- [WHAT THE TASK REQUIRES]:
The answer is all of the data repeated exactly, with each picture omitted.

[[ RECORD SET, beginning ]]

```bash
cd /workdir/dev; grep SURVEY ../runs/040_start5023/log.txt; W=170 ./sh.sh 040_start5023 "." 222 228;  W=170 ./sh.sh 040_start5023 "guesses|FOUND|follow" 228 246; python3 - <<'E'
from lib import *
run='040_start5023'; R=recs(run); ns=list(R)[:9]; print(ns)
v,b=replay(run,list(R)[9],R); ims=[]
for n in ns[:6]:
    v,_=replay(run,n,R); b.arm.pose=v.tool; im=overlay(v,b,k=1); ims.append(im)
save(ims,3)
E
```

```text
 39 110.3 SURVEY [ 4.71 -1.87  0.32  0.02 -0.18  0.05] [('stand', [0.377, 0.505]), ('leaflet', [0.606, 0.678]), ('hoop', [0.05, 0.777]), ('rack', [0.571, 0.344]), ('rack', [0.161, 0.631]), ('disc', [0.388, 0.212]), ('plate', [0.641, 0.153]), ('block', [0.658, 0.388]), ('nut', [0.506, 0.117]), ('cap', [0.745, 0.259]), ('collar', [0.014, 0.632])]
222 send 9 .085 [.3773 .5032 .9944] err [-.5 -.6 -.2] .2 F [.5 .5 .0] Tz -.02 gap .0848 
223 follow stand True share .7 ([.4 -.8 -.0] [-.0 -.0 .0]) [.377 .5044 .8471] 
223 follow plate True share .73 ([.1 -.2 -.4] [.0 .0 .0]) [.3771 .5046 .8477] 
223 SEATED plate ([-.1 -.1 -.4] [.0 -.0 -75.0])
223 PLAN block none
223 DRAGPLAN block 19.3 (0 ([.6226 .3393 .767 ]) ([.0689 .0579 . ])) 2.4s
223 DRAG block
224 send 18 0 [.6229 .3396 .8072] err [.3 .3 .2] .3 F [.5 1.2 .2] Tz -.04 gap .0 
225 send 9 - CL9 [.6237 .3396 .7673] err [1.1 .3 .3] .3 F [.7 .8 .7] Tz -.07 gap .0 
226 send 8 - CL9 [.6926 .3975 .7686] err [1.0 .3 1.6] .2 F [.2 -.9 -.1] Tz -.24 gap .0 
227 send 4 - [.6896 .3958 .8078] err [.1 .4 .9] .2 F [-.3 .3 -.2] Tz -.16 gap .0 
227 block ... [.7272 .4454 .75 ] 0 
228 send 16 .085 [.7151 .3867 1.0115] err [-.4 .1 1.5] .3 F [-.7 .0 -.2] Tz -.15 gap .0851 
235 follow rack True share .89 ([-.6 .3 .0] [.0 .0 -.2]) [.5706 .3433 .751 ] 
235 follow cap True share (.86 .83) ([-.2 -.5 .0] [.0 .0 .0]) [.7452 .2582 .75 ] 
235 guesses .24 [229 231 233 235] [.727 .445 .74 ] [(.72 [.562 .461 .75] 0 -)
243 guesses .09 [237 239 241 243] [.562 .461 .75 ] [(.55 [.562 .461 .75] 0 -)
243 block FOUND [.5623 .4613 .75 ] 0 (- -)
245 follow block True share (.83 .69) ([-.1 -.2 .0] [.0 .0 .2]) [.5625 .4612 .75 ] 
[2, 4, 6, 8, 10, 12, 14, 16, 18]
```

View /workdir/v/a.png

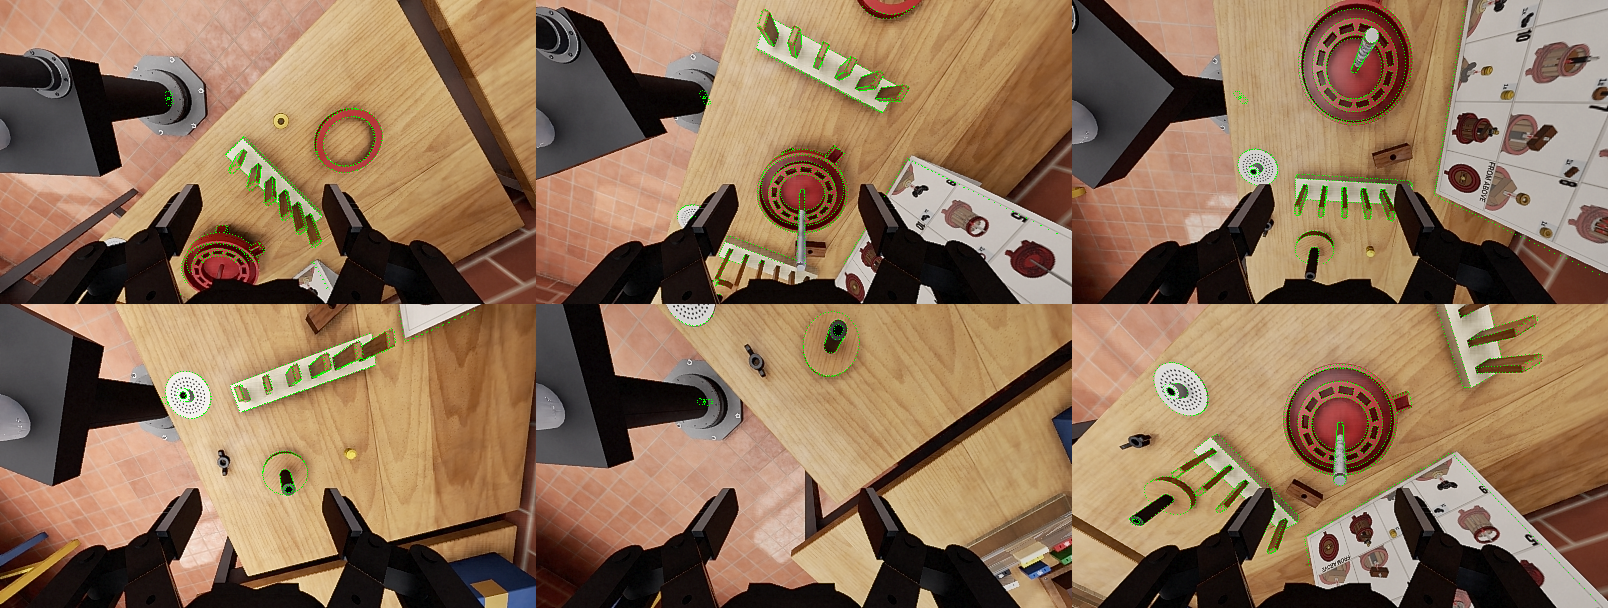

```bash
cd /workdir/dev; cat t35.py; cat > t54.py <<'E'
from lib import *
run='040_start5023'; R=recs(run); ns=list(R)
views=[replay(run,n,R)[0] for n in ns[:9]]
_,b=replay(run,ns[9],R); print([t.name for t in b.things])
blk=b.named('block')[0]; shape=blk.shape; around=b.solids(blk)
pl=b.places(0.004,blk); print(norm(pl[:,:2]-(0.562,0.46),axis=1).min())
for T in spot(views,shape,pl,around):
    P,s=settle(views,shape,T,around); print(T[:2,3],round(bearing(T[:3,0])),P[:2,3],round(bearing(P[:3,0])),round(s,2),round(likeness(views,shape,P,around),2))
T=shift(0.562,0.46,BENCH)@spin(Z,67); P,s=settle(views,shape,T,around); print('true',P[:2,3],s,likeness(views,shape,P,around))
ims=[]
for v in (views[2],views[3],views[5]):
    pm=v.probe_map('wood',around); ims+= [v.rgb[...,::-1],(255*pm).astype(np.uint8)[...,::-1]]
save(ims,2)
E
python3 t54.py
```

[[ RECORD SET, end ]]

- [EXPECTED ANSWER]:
```bash
cd /workdir/dev; grep SURVEY ../runs/040_start5023/log.txt; W=170 ./sh.sh 040_start5023 "." 222 228;  W=170 ./sh.sh 040_start5023 "guesses|FOUND|follow" 228 246; python3 - <<'E'
from lib import *
run='040_start5023'; R=recs(run); ns=list(R)[:9]; print(ns)
v,b=replay(run,list(R)[9],R); ims=[]
for n in ns[:6]:
    v,_=replay(run,n,R); b.arm.pose=v.tool; im=overlay(v,b,k=1); ims.append(im)
save(ims,3)
E
```

```text
 39 110.3 SURVEY [ 4.71 -1.87  0.32  0.02 -0.18  0.05] [('stand', [0.377, 0.505]), ('leaflet', [0.606, 0.678]), ('hoop', [0.05, 0.777]), ('rack', [0.571, 0.344]), ('rack', [0.161, 0.631]), ('disc', [0.388, 0.212]), ('plate', [0.641, 0.153]), ('block', [0.658, 0.388]), ('nut', [0.506, 0.117]), ('cap', [0.745, 0.259]), ('collar', [0.014, 0.632])]
222 send 9 .085 [.3773 .5032 .9944] err [-.5 -.6 -.2] .2 F [.5 .5 .0] Tz -.02 gap .0848 
223 follow stand True share .7 ([.4 -.8 -.0] [-.0 -.0 .0]) [.377 .5044 .8471] 
223 follow plate True share .73 ([.1 -.2 -.4] [.0 .0 .0]) [.3771 .5046 .8477] 
223 SEATED plate ([-.1 -.1 -.4] [.0 -.0 -75.0])
223 PLAN block none
223 DRAGPLAN block 19.3 (0 ([.6226 .3393 .767 ]) ([.0689 .0579 . ])) 2.4s
223 DRAG block
224 send 18 0 [.6229 .3396 .8072] err [.3 .3 .2] .3 F [.5 1.2 .2] Tz -.04 gap .0 
225 send 9 - CL9 [.6237 .3396 .7673] err [1.1 .3 .3] .3 F [.7 .8 .7] Tz -.07 gap .0 
226 send 8 - CL9 [.6926 .3975 .7686] err [1.0 .3 1.6] .2 F [.2 -.9 -.1] Tz -.24 gap .0 
227 send 4 - [.6896 .3958 .8078] err [.1 .4 .9] .2 F [-.3 .3 -.2] Tz -.16 gap .0 
227 block ... [.7272 .4454 .75 ] 0 
228 send 16 .085 [.7151 .3867 1.0115] err [-.4 .1 1.5] .3 F [-.7 .0 -.2] Tz -.15 gap .0851 
235 follow rack True share .89 ([-.6 .3 .0] [.0 .0 -.2]) [.5706 .3433 .751 ] 
235 follow cap True share (.86 .83) ([-.2 -.5 .0] [.0 .0 .0]) [.7452 .2582 .75 ] 
235 guesses .24 [229 231 233 235] [.727 .445 .74 ] [(.72 [.562 .461 .75] 0 -)
243 guesses .09 [237 239 241 243] [.562 .461 .75 ] [(.55 [.562 .461 .75] 0 -)
243 block FOUND [.5623 .4613 .75 ] 0 (- -)
245 follow block True share (.83 .69) ([-.1 -.2 .0] [.0 .0 .2]) [.5625 .4612 .75 ] 
[2, 4, 6, 8, 10, 12, 14, 16, 18]
```

View /workdir/v/a.png


```bash
cd /workdir/dev; cat t35.py; cat > t54.py <<'E'
from lib import *
run='040_start5023'; R=recs(run); ns=list(R)
views=[replay(run,n,R)[0] for n in ns[:9]]
_,b=replay(run,ns[9],R); print([t.name for t in b.things])
blk=b.named('block')[0]; shape=blk.shape; around=b.solids(blk)
pl=b.places(0.004,blk); print(norm(pl[:,:2]-(0.562,0.46),axis=1).min())
for T in spot(views,shape,pl,around):
    P,s=settle(views,shape,T,around); print(T[:2,3],round(bearing(T[:3,0])),P[:2,3],round(bearing(P[:3,0])),round(s,2),round(likeness(views,shape,P,around),2))
T=shift(0.562,0.46,BENCH)@spin(Z,67); P,s=settle(views,shape,T,around); print('true',P[:2,3],s,likeness(views,shape,P,around))
ims=[]
for v in (views[2],views[3],views[5]):
    pm=v.probe_map('wood',around); ims+= [v.rgb[...,::-1],(255*pm).astype(np.uint8)[...,::-1]]
save(ims,2)
E
python3 t54.py
```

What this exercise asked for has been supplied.